Seca na Somalilândia traz fome, mas também soluções locais

Após semanas de seca, a noite de chuva trouxe tragédia para Safiya Abdullahi, uma pastora na Somalilândia. Seus animais estavam tão enfraquecidos pela falta de comida e água que morreram na lama do lado de fora da aldeia de Qool Cadey.

Em todo o Chifre da África, três estações chuvosas consecutivas fracassadas e um início lento de uma quarta levaram partes da Somália, Etiópia e norte do Quênia à beira da fome em meio à pior seca em 40 anos. Vinte milhões de pessoas que podem precisar de assistência alimentar urgente até o final do ano também enfrentam a alta dos preços dos alimentos por causa da guerra da Rússia na Ucrânia – um importante exportador global de grãos.

Por que escrevemos isso

A guerra da Rússia na Ucrânia exacerbou a escassez de alimentos a mais de 2.500 milhas de distância no Chifre da África. Mas a agricultura inteligente para o clima pode ajudar em lugares vulneráveis ​​à seca e à fome.
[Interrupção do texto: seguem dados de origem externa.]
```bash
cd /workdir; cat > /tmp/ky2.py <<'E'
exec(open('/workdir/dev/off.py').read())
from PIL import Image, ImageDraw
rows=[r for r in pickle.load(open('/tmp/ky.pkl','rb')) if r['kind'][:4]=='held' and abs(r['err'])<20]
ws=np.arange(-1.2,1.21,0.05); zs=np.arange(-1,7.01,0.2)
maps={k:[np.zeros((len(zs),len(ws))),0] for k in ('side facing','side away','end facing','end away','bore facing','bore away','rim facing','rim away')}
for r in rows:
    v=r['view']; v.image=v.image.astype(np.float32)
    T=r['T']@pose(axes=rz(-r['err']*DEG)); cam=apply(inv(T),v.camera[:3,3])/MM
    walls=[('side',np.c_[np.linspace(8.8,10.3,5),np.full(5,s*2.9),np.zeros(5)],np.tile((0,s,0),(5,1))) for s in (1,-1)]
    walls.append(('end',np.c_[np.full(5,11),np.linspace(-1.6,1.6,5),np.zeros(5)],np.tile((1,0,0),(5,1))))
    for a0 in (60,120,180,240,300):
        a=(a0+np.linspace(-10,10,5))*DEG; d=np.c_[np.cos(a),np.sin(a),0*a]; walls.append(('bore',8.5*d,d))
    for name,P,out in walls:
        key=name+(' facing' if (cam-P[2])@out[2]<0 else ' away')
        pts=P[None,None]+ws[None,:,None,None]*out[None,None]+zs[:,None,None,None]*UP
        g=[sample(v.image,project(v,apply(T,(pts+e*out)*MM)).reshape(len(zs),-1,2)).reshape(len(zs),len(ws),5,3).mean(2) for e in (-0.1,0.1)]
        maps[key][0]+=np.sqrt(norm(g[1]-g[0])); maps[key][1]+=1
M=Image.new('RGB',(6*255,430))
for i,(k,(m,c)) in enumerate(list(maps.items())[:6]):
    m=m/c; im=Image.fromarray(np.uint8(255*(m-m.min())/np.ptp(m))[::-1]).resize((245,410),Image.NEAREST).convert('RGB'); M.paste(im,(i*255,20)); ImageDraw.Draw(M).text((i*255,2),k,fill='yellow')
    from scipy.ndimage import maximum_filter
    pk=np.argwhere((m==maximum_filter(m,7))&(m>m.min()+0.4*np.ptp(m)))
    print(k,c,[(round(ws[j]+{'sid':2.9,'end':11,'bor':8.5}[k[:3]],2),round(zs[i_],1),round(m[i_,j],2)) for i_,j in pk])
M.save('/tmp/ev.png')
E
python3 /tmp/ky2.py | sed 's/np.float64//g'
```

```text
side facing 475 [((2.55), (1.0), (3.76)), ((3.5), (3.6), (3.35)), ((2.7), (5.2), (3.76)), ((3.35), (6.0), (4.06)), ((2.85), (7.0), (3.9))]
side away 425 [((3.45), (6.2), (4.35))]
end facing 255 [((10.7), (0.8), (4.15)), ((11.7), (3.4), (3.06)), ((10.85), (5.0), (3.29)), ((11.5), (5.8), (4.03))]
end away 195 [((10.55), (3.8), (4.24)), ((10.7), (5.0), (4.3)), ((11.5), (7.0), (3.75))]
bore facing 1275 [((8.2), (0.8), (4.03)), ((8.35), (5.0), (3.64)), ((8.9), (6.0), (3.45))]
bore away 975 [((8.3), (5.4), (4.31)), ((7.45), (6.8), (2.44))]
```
A fome não é o único perigo. A escassez de alimentos pode levar os pais a manter seus filhos em casa porque a escola é cara, ou casar as meninas em idades mais jovens para que as famílias possam receber dotes.

Mas as organizações locais estão lançando iniciativas locais para construir resiliência. O Dr. Hussein Haji, diretor do Grupo Técnico de Agricultura da Somália, está introduzindo o uso de variedades de colheitas de maior rendimento e maturação precoce, como sorgo e milho, juntamente com sistemas de irrigação por gotejamento, que reduzem significativamente o uso de água.

“Existem maneiras de tornar o pastoreio sustentável”, diz Francesco Rigamonti, funcionário da Oxfam.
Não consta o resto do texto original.